Position	Order	Bin loads	Fitness
Old current	B, D, E, A, F, C	10, 9, 7	3.0467
New current	E, F, C, A, D, B	10, 8, 8	3.0267

The particle improved, so we update this particle's personal best to the new position. If it beats the swarm's global best, we also update global best.

What Would CB and BSF Look Like?

Unlike DE, PSO has no greedy parent-child replacement. The particle can move to a worse current position in the next iteration. Therefore:

Curve	Expected PSO behavior	Why
Current best (CB)	Can oscillate above BSF	Particles keep moving even when their current positions get worse.
Best-so-far (BSF)	Monotone non-increasing	Personal/global best memory stores the best solution ever found.

Exam phrase: PSO preserves good solutions through memory, not through replacement. That is why CB can drift while BSF stays monotone.

Method 2: Discrete PSO With Swap Velocity

This is a native discrete adaptation. It is not ordinary continuous PSO. We redefine velocity as a list of swaps or moves that make the current ordering more similar to personal/global best orderings.

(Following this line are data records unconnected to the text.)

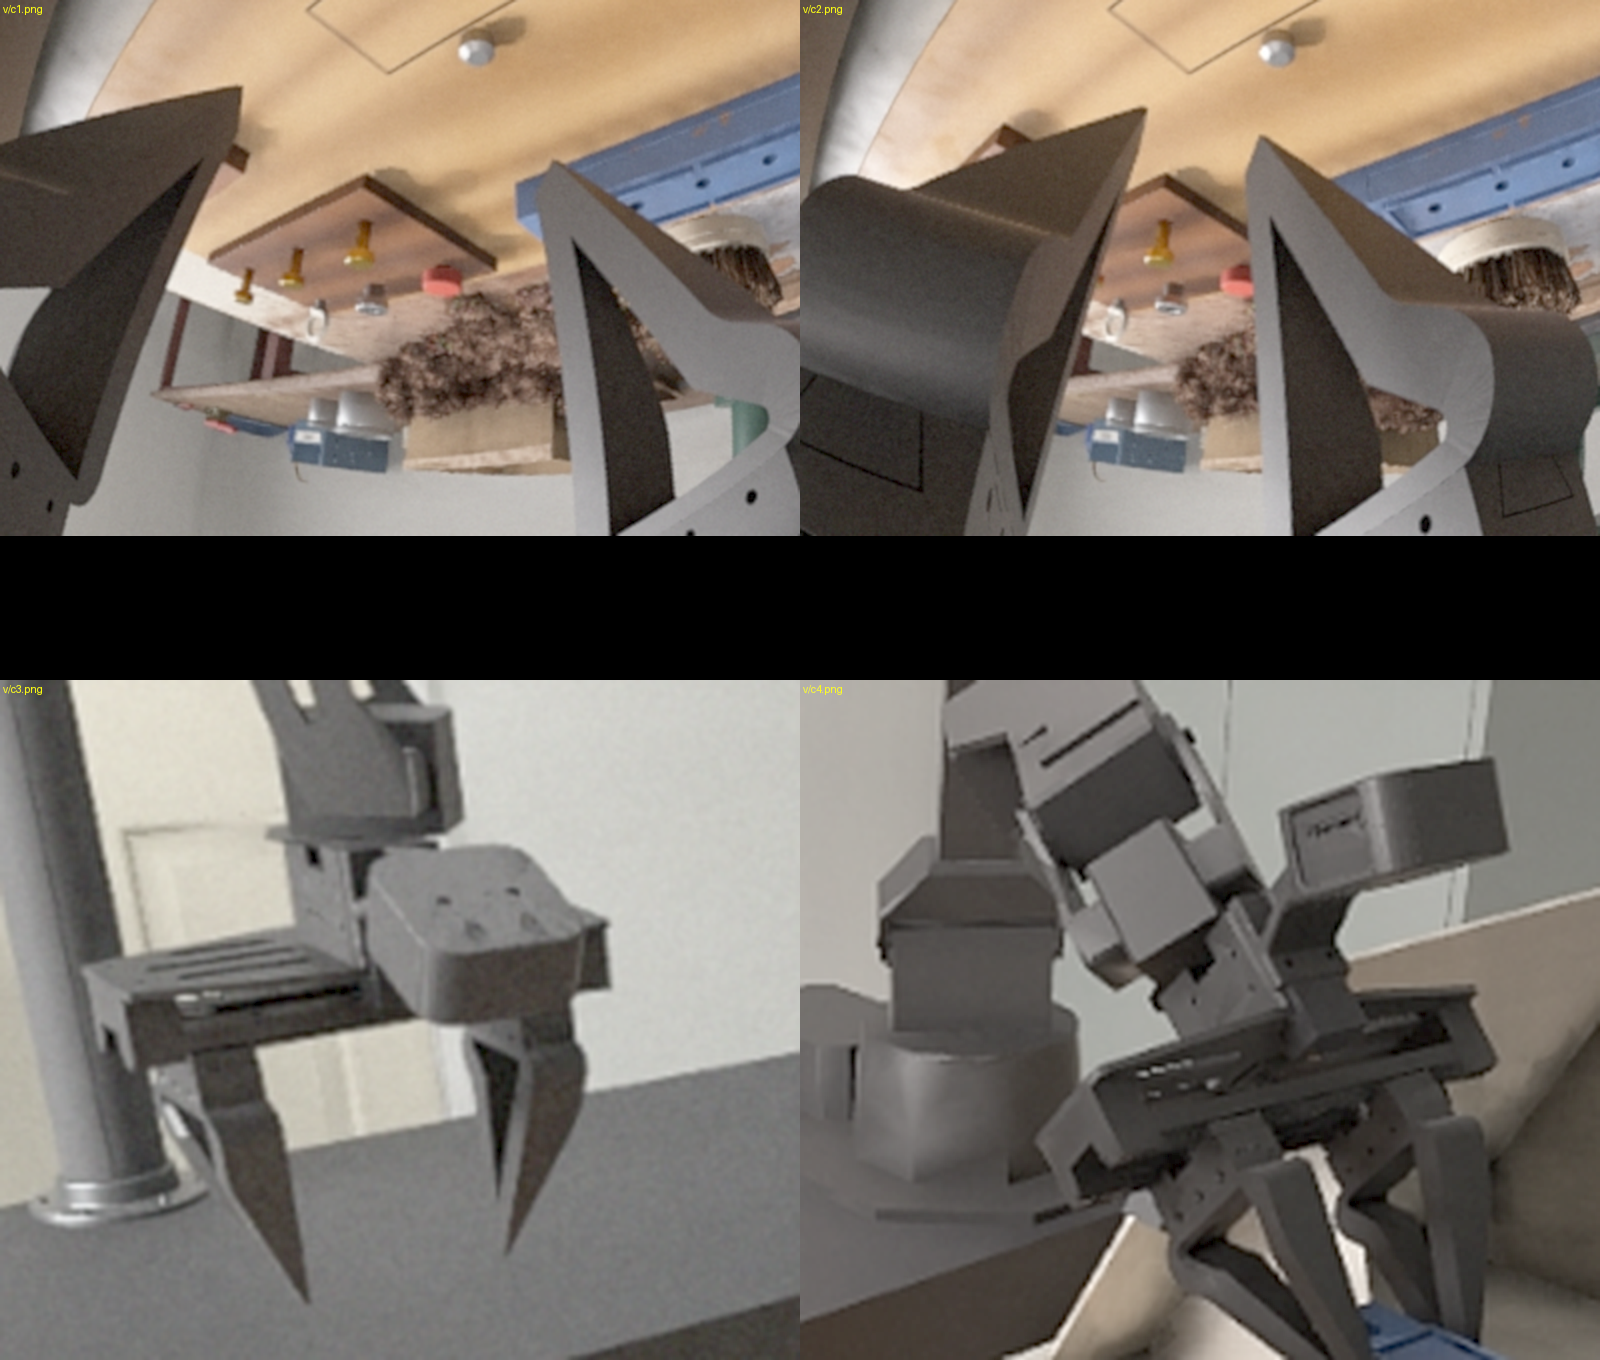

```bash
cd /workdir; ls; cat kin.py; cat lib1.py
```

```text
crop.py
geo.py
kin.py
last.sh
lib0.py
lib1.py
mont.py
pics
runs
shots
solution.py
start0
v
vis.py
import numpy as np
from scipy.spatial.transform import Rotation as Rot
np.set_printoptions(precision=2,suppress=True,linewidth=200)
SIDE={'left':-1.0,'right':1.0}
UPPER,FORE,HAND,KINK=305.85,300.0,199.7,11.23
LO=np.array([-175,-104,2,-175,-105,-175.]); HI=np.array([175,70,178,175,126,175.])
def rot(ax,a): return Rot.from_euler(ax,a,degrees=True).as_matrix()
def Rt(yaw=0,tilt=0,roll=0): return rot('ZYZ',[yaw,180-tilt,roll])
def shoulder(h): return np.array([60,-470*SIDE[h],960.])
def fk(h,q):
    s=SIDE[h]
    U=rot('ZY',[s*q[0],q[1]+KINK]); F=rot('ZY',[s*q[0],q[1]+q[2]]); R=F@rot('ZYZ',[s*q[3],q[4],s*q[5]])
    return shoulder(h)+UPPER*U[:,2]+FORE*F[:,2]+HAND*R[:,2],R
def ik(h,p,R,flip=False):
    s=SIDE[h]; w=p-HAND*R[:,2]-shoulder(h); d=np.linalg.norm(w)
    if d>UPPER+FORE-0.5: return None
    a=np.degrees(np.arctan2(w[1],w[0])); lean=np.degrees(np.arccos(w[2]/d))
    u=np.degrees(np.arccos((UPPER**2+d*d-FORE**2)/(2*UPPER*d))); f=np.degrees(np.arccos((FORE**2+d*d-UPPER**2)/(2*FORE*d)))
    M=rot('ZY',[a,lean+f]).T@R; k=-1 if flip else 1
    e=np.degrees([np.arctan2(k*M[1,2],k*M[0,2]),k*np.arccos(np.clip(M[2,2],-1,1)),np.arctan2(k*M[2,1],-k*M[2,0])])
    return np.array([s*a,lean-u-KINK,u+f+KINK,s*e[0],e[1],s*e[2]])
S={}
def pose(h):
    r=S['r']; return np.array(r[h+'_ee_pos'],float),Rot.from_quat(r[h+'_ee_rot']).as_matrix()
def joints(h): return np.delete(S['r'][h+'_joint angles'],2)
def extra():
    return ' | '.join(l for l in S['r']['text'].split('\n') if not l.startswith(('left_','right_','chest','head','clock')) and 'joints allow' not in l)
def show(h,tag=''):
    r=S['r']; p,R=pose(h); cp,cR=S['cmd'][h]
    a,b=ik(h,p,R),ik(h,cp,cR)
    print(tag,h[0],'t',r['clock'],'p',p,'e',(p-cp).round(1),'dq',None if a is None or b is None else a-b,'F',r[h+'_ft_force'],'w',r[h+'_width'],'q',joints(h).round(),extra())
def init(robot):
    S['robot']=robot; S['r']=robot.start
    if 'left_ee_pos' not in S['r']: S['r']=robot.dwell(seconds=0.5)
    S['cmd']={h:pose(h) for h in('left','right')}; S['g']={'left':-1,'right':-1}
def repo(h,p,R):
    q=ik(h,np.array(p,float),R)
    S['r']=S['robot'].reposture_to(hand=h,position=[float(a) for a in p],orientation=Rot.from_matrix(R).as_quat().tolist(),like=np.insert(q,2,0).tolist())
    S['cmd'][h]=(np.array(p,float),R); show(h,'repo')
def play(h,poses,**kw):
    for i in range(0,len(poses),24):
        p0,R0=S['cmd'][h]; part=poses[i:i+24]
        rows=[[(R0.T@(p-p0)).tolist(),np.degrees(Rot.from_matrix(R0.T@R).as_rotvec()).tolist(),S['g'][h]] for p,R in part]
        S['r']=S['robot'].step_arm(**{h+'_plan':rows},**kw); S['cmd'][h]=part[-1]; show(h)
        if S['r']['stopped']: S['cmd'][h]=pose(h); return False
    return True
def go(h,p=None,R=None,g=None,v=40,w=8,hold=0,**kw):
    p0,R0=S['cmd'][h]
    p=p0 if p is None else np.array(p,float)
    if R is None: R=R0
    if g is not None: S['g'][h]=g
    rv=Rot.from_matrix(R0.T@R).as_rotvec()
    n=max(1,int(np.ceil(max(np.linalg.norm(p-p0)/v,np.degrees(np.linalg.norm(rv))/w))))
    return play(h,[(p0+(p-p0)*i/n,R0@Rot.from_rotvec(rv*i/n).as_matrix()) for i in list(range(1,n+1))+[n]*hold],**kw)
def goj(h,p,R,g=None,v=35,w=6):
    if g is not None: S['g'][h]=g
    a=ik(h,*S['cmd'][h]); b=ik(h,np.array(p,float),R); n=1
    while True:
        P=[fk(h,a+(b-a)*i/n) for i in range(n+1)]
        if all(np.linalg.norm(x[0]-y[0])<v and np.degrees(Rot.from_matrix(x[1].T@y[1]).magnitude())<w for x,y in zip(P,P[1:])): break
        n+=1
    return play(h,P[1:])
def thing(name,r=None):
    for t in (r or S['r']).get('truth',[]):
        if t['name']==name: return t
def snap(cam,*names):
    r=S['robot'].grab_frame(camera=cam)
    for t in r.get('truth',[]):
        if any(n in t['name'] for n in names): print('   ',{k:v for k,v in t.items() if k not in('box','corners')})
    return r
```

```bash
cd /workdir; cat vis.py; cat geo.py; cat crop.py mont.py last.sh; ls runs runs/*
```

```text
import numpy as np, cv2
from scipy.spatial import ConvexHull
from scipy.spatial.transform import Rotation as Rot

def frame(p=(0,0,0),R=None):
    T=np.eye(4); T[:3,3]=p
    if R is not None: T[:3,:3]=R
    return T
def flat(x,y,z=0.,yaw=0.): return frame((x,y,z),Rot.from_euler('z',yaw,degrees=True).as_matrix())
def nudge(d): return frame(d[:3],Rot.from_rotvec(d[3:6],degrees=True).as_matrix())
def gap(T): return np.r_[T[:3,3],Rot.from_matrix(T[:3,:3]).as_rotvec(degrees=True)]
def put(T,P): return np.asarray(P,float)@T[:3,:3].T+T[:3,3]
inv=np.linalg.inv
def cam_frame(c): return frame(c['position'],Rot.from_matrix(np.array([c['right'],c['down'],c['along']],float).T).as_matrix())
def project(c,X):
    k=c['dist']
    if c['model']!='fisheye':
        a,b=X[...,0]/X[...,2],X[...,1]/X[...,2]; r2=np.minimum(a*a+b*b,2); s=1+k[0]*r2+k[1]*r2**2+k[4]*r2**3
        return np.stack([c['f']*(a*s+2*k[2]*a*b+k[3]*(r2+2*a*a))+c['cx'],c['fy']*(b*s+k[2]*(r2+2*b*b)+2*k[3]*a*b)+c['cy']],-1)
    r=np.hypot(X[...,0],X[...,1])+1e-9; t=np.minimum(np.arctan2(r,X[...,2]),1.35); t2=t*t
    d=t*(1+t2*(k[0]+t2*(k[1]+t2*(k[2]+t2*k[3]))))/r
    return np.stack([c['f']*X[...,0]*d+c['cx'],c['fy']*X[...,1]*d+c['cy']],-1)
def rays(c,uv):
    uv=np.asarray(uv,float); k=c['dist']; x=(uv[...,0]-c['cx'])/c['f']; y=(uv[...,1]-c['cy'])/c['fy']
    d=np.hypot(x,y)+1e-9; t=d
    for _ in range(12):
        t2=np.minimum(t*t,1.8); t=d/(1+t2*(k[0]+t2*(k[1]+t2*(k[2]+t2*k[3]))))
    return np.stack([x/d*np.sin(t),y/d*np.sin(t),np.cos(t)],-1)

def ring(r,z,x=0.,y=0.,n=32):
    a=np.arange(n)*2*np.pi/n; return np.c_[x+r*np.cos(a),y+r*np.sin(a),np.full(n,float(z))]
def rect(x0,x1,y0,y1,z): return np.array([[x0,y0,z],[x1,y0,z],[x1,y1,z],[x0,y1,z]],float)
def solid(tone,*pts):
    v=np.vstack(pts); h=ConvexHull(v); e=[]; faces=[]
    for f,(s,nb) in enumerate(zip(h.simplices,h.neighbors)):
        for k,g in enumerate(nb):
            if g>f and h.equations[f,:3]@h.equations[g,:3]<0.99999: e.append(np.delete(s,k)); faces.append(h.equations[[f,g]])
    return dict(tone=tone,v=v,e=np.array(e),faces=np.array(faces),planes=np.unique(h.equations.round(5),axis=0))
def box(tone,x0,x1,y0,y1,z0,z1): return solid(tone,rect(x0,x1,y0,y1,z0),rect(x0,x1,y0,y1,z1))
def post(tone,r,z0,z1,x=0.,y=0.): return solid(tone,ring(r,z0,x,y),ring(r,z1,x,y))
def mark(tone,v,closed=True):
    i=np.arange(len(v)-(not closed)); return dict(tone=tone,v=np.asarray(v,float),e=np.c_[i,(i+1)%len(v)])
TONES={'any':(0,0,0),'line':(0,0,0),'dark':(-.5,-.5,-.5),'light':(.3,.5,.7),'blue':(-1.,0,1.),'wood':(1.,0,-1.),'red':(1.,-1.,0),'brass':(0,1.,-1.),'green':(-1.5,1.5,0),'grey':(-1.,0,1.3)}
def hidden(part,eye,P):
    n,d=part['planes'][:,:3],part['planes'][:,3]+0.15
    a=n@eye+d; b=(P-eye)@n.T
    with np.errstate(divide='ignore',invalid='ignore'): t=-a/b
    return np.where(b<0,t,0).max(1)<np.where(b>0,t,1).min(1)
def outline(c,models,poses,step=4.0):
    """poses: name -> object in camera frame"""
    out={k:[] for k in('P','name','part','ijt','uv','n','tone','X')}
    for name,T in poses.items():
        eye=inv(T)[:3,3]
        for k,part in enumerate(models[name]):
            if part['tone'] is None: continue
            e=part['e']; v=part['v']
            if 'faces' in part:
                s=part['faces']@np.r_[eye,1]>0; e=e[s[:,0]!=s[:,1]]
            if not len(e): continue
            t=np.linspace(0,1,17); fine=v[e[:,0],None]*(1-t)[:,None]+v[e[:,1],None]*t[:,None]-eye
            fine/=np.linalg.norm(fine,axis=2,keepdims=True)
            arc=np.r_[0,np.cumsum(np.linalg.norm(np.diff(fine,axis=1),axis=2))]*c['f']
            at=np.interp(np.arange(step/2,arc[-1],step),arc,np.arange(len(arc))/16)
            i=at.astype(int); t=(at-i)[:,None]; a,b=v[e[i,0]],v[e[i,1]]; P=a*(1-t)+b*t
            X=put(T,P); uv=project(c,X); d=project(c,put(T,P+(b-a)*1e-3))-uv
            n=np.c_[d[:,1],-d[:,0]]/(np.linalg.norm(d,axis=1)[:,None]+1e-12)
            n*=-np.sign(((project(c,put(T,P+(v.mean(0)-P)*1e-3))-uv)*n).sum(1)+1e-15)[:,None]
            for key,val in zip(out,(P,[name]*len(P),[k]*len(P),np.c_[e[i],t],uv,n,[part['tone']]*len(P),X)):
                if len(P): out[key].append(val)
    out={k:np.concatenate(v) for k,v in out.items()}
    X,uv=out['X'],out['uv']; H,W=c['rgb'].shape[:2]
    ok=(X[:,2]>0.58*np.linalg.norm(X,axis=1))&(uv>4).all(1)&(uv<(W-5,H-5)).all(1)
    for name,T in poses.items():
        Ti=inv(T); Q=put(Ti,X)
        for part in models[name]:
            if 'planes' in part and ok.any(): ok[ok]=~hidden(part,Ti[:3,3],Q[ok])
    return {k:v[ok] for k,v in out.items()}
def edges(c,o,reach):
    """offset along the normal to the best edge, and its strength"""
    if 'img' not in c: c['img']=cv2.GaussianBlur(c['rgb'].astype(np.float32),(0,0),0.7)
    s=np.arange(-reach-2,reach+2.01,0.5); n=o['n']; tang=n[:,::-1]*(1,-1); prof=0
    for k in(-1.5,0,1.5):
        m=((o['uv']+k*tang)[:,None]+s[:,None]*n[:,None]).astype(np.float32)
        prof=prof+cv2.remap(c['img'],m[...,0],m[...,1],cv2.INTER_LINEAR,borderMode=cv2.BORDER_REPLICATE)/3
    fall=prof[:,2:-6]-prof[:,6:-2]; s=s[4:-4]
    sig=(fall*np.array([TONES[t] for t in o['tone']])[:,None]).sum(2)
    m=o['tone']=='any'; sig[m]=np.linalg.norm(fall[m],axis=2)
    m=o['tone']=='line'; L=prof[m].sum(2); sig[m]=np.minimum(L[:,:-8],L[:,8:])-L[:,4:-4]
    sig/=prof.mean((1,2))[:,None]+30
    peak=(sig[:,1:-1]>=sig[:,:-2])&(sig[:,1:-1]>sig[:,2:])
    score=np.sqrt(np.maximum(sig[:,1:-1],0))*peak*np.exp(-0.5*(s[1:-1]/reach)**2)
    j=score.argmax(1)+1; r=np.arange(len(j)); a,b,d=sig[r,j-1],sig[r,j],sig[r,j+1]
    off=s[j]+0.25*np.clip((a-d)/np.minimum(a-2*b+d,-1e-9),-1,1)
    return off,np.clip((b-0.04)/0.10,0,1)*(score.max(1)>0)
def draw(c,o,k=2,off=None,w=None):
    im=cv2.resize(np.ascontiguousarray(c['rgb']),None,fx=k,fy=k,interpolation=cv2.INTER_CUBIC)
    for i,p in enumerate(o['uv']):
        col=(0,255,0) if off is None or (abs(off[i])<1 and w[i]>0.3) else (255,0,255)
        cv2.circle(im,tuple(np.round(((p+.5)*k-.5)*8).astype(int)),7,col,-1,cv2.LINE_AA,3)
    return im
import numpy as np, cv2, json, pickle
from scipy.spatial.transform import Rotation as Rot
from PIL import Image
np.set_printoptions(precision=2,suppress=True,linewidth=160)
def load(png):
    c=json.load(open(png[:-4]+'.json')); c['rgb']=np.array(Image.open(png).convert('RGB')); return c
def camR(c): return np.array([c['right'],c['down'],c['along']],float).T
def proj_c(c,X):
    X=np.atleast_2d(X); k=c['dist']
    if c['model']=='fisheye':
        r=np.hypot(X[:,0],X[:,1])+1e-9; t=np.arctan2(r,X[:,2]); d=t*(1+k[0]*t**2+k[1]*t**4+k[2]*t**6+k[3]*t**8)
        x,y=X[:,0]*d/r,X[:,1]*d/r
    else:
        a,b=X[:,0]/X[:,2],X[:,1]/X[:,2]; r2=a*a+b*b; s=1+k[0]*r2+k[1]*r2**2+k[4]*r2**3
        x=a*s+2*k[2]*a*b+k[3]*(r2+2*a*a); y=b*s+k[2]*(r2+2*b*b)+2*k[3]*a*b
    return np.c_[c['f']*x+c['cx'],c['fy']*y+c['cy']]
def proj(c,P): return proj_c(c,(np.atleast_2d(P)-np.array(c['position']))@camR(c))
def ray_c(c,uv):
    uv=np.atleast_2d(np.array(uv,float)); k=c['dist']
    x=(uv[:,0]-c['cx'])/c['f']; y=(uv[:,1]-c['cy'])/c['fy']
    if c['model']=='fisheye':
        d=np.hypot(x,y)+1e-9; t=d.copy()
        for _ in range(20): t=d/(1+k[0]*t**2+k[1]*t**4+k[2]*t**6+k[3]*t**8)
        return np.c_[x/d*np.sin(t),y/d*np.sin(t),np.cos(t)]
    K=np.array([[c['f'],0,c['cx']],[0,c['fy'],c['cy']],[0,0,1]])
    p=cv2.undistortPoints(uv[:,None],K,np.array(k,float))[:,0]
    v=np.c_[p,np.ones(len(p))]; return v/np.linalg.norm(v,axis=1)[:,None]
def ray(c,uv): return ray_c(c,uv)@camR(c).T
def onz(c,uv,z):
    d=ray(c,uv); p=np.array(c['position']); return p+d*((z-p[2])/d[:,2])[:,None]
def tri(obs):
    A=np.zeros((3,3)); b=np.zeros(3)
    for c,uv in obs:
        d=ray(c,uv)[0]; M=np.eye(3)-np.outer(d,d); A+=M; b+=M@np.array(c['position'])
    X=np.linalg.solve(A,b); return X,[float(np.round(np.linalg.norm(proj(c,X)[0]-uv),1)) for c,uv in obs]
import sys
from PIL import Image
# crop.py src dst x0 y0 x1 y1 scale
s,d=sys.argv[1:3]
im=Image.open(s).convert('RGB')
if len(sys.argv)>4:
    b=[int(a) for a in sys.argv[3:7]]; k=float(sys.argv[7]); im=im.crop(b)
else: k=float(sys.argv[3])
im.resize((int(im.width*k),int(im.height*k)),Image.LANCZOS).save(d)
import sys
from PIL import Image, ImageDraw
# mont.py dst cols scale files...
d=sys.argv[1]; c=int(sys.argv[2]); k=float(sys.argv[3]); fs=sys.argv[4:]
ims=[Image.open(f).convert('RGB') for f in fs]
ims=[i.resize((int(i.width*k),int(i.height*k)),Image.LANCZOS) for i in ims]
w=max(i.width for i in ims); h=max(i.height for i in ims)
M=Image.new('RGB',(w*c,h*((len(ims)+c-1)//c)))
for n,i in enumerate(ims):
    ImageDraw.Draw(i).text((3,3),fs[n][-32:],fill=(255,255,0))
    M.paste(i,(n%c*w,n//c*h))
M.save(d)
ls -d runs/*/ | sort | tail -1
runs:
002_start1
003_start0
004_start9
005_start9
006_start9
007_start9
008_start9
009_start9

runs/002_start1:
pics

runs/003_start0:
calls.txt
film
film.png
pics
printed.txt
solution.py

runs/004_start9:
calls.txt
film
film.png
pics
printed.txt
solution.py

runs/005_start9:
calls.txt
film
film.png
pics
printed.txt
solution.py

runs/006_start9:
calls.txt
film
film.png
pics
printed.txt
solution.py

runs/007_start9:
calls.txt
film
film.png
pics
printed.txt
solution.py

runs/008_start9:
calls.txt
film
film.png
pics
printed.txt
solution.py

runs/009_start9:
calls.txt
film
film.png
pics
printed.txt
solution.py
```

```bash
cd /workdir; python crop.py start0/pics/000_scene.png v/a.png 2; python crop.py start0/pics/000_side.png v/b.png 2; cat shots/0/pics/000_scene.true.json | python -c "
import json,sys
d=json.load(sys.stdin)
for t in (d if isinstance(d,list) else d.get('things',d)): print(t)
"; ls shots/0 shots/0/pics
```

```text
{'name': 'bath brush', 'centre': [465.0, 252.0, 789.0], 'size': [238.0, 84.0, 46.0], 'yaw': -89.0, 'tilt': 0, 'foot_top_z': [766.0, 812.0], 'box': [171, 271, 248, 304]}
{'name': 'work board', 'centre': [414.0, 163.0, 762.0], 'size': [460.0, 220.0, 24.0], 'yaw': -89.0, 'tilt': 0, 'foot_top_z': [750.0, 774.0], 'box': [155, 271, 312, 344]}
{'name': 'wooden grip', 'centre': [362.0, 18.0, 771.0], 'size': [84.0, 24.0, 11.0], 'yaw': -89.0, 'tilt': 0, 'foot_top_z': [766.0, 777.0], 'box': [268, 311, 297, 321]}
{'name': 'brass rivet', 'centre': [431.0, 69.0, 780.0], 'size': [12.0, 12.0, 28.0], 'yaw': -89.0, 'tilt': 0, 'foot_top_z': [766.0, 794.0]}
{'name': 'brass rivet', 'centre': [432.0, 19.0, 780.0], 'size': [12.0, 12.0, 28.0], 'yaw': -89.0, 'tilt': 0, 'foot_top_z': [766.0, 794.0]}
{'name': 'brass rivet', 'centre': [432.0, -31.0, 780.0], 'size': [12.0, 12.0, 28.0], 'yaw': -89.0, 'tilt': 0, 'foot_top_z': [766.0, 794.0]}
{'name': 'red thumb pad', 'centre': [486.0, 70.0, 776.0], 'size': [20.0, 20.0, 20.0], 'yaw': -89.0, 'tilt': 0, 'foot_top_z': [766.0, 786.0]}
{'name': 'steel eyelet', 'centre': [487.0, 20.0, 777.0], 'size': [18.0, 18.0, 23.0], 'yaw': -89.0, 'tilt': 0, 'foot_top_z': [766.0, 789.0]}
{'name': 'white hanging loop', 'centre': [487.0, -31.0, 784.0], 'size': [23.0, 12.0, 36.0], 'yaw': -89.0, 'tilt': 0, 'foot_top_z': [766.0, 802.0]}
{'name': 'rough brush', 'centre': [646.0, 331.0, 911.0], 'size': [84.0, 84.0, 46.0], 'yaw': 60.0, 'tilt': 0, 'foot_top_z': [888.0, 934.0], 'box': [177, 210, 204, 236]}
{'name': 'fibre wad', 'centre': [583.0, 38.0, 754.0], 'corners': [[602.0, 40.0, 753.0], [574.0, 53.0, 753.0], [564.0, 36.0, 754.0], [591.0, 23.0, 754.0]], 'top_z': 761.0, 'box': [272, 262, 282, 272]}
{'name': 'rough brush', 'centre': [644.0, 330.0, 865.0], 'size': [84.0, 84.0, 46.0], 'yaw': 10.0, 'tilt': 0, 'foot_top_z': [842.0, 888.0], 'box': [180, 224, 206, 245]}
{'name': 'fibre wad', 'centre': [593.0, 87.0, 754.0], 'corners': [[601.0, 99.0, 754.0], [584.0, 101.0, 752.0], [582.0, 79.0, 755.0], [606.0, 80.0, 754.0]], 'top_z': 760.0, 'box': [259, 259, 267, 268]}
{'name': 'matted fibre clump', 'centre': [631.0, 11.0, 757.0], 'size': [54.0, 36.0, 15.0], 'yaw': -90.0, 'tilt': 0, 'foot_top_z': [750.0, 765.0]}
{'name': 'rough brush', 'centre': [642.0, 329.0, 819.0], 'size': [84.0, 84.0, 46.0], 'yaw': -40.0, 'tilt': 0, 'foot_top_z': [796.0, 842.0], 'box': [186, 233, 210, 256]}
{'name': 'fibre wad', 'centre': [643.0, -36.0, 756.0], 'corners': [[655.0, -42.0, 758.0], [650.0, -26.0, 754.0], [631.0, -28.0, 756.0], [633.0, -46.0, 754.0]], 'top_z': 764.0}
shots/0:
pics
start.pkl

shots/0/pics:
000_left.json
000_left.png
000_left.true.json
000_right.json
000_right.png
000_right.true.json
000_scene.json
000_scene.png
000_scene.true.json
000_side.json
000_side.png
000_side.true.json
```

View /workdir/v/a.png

Start from the current order

current = [B, D, E, A, F, C]

Personal/global best suggest that the useful structure is:

best-like order = [F, E, C, A, D, B]

Velocity as pending swaps

A discrete "pull toward best" can be a short swap list:

Swap	Order after swap	Meaning
swap B and F	[F, D, E, A, B, C]	Move F earlier, like best order.
swap D and E	[F, E, D, A, B, C]	Move E earlier, like best order.
swap D and C	[F, E, C, A, B, D]	Move C earlier, like best order.

Applying only some swaps is the discrete version of using a smaller step size.

Decode after swaps

Order after applying the swaps:

F, E, C, A, B, D

Bin 1 load 10

F7E2C1

Bin 2 load 8

A4D4

Bin 3 load 8

This gives the same 3-bin structure. The key point is that "velocity" is no longer a numeric vector; it is a list of structure-changing moves.

Doctor-Style Answer

If asked how PSO can solve bin packing, answer:

"PSO is naturally continuous, so in HW#5 we used random-key encoding. Each particle is a vector of real-valued keys. Sorting the keys gives an item order, then First Fit decodes it into bins. The velocity update changes the keys using inertia, personal-best pull, and global-best pull. The weakness is that the optimizer works in key space, not directly in bin space. A more native discrete PSO would define velocity as a list of swaps or item moves that makes the current packing more similar to personal/global best packings."